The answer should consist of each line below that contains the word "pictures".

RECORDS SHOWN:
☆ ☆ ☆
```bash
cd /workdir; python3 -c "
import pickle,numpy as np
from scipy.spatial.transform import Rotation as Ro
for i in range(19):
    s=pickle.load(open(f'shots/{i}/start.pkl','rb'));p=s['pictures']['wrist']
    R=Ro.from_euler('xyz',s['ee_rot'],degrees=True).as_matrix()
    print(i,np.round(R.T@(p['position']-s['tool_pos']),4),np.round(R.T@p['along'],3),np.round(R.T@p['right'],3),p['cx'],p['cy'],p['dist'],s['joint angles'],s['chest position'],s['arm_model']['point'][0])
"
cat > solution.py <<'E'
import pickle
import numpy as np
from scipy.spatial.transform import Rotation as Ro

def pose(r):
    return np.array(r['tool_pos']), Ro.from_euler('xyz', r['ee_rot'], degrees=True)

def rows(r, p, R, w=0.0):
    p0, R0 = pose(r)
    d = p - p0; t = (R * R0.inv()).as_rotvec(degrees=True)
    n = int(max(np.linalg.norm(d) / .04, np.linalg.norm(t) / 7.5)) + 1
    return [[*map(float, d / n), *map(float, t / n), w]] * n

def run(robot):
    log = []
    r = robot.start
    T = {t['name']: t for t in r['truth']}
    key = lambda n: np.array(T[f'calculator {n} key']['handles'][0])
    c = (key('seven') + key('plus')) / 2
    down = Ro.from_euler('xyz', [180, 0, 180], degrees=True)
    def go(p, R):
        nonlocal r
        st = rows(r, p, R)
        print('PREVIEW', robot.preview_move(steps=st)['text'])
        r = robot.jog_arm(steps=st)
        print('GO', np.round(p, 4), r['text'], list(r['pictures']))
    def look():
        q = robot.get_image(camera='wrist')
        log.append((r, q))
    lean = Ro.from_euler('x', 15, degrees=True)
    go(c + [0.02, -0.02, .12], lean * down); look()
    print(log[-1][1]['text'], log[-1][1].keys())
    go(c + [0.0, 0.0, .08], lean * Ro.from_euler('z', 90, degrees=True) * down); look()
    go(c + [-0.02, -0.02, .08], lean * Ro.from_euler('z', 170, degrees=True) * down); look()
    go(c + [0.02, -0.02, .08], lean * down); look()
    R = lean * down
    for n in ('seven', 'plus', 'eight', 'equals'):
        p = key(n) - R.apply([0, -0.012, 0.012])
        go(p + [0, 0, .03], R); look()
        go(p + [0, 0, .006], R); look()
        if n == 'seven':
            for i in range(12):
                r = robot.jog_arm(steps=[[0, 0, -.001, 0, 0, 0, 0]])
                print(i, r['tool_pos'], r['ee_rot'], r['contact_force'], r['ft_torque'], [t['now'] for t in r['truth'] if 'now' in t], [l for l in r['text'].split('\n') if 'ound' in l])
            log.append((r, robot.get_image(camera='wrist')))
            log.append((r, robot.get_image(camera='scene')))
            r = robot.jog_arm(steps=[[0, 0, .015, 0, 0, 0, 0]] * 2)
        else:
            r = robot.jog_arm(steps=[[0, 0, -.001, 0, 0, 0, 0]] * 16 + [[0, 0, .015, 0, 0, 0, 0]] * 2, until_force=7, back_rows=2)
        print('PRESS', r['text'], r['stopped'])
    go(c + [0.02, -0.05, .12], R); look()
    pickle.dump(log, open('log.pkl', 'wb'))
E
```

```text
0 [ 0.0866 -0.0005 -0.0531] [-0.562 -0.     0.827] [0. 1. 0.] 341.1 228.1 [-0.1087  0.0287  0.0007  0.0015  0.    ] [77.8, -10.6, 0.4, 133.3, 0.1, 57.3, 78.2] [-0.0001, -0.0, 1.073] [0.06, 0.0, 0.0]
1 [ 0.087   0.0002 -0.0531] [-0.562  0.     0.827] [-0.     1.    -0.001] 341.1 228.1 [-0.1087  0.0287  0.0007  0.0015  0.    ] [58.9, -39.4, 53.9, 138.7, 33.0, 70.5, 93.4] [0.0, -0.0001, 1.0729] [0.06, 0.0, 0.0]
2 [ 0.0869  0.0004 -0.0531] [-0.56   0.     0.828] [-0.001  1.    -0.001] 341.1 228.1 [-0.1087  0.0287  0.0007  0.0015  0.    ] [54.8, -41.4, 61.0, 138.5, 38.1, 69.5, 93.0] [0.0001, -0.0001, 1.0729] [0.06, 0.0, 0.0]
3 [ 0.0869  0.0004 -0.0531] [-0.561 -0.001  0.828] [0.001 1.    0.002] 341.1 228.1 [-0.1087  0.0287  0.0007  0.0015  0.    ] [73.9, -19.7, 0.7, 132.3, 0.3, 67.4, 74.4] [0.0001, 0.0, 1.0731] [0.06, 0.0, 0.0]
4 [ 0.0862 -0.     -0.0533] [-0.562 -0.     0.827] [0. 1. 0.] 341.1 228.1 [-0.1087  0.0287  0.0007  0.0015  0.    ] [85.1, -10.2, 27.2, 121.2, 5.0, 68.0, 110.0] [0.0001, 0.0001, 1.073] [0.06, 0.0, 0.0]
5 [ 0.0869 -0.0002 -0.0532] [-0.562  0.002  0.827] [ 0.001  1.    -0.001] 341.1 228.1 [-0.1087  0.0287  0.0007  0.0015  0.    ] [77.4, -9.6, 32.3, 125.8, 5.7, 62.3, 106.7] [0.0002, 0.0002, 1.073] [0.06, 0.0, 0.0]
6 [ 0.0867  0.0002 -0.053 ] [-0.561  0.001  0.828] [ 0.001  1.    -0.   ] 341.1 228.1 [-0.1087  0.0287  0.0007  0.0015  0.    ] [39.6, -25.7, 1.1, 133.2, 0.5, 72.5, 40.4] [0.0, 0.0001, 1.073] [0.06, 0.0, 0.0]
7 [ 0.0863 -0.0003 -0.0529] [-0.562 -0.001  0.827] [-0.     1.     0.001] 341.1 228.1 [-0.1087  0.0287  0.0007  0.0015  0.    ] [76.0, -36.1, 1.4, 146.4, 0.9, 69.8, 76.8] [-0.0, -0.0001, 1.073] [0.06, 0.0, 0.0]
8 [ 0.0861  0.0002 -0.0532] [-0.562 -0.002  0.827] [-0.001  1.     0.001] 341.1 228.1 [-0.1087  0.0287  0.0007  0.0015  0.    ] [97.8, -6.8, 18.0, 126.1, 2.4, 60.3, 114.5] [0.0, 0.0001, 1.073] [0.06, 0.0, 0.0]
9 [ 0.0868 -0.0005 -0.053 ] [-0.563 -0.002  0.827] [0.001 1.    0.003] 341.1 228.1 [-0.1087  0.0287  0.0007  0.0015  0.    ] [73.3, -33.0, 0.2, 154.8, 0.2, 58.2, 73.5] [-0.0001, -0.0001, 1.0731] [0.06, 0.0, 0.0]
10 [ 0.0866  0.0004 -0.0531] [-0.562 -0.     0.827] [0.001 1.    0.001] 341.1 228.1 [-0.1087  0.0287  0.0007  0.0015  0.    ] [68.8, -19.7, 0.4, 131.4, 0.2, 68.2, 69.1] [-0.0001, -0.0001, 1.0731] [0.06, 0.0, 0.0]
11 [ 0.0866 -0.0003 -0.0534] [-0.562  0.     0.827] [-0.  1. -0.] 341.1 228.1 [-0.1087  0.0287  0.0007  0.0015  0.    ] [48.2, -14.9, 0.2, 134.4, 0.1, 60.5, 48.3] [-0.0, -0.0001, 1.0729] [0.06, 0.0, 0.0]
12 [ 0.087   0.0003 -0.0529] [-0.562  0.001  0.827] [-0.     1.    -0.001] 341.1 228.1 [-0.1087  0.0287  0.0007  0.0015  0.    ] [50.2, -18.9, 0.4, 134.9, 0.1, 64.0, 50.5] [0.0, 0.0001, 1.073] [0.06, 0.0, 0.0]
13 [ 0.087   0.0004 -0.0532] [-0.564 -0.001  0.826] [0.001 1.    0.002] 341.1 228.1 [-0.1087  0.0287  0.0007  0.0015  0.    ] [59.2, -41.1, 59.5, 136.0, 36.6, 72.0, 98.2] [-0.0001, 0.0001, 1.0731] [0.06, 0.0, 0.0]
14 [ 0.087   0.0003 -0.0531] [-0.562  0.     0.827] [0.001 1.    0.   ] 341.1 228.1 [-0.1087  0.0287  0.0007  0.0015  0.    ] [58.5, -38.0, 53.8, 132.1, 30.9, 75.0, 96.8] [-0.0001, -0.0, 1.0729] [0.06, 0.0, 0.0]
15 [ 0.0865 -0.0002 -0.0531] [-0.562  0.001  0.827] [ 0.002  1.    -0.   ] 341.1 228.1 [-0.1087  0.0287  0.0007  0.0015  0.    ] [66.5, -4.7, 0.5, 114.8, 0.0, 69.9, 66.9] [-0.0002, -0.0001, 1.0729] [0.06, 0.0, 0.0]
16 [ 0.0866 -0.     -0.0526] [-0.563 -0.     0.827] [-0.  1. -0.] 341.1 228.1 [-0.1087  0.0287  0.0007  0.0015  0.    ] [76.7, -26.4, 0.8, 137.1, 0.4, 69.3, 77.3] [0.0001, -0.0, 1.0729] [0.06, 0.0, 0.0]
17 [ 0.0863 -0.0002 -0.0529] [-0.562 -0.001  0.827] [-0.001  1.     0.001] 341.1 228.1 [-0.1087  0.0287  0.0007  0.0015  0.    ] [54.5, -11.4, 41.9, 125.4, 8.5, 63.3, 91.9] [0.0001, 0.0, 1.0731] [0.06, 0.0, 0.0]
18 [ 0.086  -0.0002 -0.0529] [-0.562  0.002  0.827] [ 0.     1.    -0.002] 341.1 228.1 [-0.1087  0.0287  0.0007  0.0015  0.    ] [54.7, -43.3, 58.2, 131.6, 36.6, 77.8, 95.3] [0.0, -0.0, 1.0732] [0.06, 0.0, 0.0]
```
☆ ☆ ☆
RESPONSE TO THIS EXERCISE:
    s=pickle.load(open(f'shots/{i}/start.pkl','rb'));p=s['pictures']['wrist']
        print('GO', np.round(p, 4), r['text'], list(r['pictures']))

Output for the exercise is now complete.